The Authoritarian Follower Psychology. High-RWA individuals think in characteristically compartmentalised ways. They can hold contradictory beliefs—believing simultaneously that their leader is honest and that he constantly lies "strategically"—without experiencing the cognitive dissonance that would trouble others. This compartmentalisation isn't stupidity; Altemeyer found no correlation between RWA scores and intelligence. Rather, it's a motivated cognitive style that prioritises group loyalty over logical consistency. High-RWAs also display remarkable in-group favouritism: identical actions are judged moral when performed by their group, immoral when performed by outsiders.
How Authoritarians Enable Narcissistic Leaders. The research reveals why flying monkeys and enablers seem genuinely convinced rather than consciously lying. High-RWA individuals submit to leaders they perceive as legitimate authorities, direct aggression toward targets those authorities designate, and maintain whatever norms the authority establishes—regardless of whether those norms changed yesterday. They don't experience hypocrisy the way others do because each situation is processed in its own compartment. When the narcissistic parent designates a new scapegoat, or when the political leader identifies a new enemy, authoritarian followers update their targets without revisiting their previous positions.
The "Deadly Cocktail" of High-RWA Followers and High-SDO Leaders. Altemeyer's most consequential finding concerned the interaction between two personality types. Social Dominance Orientation (SDO) measures the desire to dominate others and see the world hierarchically. Most high-RWA individuals are followers, not leaders—they seek authorities to submit to. Most high-SDO individuals want to dominate but lack loyal followers. When a high-SDO leader (who craves power and views relationships as zero-sum competition) attracts high-RWA followers (who crave certainty and want to submit to strong authority), the combination enables the most dangerous authoritarian movements. The leader provides dominance and direction; the followers provide loyalty, enforcement, and numbers.
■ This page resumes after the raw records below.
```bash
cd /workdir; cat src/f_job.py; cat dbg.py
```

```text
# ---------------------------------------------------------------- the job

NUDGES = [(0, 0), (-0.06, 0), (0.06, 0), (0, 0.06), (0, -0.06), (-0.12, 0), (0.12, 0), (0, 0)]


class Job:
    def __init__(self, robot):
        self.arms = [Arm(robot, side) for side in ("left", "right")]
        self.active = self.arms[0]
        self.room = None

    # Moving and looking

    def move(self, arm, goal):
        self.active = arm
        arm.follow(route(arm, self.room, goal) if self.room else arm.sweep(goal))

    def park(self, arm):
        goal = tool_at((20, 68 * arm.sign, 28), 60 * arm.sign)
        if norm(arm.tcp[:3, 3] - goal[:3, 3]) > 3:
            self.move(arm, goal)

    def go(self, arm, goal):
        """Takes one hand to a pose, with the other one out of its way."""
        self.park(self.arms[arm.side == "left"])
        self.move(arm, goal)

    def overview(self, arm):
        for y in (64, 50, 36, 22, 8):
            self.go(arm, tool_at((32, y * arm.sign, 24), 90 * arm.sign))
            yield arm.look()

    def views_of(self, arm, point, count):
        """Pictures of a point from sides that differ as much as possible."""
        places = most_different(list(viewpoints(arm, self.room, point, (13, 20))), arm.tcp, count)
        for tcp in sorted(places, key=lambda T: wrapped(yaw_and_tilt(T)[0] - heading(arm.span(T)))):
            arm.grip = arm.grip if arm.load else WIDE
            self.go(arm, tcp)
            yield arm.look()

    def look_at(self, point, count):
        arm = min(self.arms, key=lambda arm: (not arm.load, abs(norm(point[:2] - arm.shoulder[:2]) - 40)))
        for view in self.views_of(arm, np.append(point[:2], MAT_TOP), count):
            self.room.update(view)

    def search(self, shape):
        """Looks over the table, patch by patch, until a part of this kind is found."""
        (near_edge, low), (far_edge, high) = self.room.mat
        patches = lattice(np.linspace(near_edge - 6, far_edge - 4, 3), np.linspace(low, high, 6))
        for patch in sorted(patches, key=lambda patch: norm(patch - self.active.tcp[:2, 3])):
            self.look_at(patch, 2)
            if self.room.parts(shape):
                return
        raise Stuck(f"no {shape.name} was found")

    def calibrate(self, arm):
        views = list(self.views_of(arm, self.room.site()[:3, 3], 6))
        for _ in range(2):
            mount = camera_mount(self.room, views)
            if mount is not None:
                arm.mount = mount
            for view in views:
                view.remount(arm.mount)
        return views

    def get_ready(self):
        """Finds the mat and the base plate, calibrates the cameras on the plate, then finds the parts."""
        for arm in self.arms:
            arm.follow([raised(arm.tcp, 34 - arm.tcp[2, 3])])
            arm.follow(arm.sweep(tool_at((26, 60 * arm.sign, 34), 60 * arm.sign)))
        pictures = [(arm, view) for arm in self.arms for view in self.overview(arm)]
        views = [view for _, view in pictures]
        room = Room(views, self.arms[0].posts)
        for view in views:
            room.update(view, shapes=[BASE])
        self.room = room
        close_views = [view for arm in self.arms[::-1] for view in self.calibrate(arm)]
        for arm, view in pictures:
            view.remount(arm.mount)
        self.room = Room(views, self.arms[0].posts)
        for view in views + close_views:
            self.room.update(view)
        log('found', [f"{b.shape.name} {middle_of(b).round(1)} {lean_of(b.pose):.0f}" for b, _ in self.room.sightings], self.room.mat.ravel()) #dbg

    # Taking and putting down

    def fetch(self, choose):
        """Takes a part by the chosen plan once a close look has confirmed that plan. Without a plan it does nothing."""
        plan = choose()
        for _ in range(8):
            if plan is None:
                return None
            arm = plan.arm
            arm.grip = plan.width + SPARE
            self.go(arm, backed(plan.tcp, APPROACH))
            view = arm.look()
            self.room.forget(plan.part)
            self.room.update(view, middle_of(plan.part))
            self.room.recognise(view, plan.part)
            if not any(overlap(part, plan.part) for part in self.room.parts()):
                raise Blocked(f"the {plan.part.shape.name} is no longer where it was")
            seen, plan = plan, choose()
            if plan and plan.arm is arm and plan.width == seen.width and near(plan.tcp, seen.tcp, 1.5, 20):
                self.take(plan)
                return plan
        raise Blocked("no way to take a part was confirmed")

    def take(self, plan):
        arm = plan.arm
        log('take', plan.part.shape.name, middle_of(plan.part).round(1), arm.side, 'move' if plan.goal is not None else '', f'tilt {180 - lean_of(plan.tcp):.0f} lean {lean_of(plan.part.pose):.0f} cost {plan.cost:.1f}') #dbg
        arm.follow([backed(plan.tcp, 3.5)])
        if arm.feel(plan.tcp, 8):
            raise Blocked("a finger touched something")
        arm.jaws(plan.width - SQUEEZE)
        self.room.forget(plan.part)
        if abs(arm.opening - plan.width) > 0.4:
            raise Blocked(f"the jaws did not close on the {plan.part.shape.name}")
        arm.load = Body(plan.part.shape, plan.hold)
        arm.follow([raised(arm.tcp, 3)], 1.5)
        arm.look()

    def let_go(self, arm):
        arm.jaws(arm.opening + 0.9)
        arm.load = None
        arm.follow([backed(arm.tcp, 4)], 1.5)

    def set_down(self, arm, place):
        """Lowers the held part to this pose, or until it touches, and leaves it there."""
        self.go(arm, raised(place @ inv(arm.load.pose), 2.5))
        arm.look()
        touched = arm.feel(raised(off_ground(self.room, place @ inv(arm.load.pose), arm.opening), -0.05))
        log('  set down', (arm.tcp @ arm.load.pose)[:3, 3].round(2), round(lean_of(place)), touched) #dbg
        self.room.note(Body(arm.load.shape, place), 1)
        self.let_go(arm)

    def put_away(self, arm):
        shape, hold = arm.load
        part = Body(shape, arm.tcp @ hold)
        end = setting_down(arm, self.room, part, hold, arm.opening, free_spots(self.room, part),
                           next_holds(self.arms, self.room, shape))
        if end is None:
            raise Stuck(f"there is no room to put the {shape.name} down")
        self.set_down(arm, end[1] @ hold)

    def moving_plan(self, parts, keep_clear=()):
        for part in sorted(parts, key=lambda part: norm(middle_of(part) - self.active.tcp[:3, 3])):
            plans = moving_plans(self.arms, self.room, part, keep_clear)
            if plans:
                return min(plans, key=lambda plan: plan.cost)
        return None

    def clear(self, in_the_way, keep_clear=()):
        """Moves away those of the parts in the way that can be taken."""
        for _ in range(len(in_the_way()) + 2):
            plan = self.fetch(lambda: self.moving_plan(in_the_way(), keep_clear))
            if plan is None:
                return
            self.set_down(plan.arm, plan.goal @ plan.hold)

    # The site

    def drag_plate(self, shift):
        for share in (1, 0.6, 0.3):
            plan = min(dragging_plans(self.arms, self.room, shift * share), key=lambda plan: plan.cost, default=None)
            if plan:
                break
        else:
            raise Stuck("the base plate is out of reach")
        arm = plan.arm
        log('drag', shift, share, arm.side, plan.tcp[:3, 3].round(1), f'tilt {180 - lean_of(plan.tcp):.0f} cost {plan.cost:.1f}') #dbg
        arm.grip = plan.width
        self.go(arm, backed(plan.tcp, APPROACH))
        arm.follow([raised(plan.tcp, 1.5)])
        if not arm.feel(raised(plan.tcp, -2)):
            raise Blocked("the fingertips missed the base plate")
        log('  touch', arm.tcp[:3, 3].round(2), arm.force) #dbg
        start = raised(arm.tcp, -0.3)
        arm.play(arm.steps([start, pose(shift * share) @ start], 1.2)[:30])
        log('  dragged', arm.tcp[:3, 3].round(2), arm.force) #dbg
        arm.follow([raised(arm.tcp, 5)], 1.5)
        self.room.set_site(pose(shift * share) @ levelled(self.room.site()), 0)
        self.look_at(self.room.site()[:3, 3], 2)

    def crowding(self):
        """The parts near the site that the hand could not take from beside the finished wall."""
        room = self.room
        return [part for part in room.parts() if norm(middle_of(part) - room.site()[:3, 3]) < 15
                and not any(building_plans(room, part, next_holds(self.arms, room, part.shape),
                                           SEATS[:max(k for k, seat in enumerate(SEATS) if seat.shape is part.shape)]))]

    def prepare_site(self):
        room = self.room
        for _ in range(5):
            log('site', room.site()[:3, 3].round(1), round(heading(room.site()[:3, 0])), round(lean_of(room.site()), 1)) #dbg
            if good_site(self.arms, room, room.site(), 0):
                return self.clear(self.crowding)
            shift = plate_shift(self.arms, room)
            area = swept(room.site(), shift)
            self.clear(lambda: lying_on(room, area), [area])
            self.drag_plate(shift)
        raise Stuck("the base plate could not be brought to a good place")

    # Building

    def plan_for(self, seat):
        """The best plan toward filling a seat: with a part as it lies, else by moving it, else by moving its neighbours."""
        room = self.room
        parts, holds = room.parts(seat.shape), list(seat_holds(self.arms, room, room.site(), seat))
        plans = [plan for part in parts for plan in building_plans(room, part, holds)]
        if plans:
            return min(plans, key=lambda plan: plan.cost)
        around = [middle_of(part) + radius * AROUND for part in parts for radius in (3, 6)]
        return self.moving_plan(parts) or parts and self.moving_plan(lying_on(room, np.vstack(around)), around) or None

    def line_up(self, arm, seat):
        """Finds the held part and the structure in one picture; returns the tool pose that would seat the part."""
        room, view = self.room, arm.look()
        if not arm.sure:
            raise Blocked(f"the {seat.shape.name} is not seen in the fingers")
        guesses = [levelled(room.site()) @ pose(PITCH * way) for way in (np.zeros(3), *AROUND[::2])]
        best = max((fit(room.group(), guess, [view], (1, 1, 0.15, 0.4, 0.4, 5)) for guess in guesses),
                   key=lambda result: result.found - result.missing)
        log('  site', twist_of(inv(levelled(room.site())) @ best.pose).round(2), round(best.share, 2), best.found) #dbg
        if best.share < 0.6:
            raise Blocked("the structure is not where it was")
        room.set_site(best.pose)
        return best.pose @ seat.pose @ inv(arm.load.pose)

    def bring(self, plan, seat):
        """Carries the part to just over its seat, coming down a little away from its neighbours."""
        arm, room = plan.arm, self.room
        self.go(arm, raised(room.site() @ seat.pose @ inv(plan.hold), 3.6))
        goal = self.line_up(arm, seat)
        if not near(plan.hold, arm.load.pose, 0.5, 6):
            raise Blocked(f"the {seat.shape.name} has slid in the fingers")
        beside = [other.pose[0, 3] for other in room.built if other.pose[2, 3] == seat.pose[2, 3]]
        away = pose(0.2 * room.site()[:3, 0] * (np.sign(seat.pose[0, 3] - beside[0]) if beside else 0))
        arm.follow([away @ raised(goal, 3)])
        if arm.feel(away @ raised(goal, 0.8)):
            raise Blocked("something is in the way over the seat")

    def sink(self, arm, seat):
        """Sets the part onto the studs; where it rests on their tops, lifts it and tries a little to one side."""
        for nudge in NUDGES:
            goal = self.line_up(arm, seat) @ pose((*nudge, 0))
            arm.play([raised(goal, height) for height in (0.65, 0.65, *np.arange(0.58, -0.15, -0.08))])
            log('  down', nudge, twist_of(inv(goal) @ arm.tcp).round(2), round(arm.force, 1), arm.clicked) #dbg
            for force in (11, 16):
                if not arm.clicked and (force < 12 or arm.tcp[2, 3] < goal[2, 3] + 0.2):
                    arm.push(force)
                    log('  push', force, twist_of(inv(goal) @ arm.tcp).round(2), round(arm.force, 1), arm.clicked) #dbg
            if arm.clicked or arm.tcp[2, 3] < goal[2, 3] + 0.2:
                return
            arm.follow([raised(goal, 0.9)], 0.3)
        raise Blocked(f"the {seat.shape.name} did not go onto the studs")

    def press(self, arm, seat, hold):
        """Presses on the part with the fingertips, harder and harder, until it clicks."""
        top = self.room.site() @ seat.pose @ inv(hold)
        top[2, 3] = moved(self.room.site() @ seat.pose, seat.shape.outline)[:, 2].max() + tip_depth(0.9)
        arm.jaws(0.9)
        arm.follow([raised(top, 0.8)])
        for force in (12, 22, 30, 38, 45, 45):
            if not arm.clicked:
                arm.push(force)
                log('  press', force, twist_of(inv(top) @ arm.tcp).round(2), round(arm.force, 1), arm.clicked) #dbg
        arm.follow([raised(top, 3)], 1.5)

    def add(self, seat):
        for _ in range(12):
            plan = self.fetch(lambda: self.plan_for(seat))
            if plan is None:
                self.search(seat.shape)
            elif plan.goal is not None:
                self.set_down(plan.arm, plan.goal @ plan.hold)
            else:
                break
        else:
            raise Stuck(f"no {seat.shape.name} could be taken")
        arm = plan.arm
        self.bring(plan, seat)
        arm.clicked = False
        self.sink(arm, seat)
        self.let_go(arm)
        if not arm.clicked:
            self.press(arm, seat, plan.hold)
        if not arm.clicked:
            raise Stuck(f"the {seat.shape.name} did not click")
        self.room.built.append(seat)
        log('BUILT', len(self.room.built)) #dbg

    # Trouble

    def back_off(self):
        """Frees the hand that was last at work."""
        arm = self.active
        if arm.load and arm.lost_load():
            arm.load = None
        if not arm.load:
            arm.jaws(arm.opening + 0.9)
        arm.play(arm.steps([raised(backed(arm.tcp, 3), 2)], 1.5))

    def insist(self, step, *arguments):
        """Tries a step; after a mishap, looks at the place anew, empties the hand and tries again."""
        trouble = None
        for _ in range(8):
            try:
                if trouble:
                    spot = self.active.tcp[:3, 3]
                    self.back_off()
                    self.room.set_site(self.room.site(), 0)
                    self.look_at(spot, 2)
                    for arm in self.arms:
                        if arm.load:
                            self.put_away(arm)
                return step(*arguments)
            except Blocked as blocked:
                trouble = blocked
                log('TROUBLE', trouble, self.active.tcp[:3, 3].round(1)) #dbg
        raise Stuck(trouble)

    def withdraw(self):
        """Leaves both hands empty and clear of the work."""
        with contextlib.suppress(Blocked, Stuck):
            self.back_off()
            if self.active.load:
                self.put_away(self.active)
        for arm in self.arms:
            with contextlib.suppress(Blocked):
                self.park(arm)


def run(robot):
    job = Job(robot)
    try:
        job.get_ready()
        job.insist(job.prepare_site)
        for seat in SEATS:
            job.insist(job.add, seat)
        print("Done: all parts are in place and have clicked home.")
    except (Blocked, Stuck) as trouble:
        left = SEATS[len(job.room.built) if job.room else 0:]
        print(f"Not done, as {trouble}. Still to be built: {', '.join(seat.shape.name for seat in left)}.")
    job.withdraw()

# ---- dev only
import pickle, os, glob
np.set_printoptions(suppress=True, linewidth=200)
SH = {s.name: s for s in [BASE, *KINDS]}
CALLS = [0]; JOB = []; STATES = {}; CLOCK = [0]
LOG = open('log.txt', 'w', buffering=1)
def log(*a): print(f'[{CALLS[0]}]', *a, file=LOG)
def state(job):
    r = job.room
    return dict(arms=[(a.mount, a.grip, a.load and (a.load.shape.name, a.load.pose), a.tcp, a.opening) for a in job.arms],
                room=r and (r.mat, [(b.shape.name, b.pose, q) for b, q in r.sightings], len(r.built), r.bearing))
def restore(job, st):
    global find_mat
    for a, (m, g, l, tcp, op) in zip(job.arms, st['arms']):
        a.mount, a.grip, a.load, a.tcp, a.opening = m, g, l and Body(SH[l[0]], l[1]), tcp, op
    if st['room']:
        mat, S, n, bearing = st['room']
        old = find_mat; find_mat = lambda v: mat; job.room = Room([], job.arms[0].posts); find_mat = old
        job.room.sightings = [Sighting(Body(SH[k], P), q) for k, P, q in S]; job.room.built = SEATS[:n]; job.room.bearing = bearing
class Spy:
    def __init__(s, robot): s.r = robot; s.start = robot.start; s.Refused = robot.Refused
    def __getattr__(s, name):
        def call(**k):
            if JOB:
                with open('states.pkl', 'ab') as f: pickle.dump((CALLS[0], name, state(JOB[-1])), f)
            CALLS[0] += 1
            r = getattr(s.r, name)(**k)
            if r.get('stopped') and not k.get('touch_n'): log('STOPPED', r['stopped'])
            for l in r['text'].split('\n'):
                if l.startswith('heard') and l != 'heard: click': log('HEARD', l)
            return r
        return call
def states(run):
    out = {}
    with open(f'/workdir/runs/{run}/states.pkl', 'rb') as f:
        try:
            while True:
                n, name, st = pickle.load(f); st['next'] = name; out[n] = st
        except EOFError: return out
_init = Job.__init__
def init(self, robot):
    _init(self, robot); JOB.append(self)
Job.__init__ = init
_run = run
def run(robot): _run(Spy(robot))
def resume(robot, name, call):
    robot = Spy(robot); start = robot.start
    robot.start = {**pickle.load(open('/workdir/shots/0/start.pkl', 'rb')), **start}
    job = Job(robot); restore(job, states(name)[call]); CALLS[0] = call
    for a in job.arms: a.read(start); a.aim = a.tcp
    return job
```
How This Research Is Used in the Book
This research is cited in Chapter 15: The Political Narcissus to explain the mechanism by which narcissistic leaders maintain control over their followers through escalating demands for loyalty:
"Loyalty tests and purges maintain the narcissistic leader's control while feeding their paranoia. Trump's presidency featured constant turnover as officials publicly failed loyalty tests. Sometimes by refusing to prosecute enemies or acknowledging election results. Altemeyer describes how authoritarian leaders create 'loyalty spirals', each purge requiring greater submission from survivors, leading to increasingly extreme behaviour."
The citation supports the book's analysis of how narcissistic systems—whether families or nations—create self-reinforcing cycles of compliance. Each member who is expelled or scapegoated raises the stakes for remaining members, who must demonstrate ever-greater devotion to avoid becoming the next target. This explains both the escalating extremism of authoritarian movements and the intensifying dysfunction of narcissistic family systems.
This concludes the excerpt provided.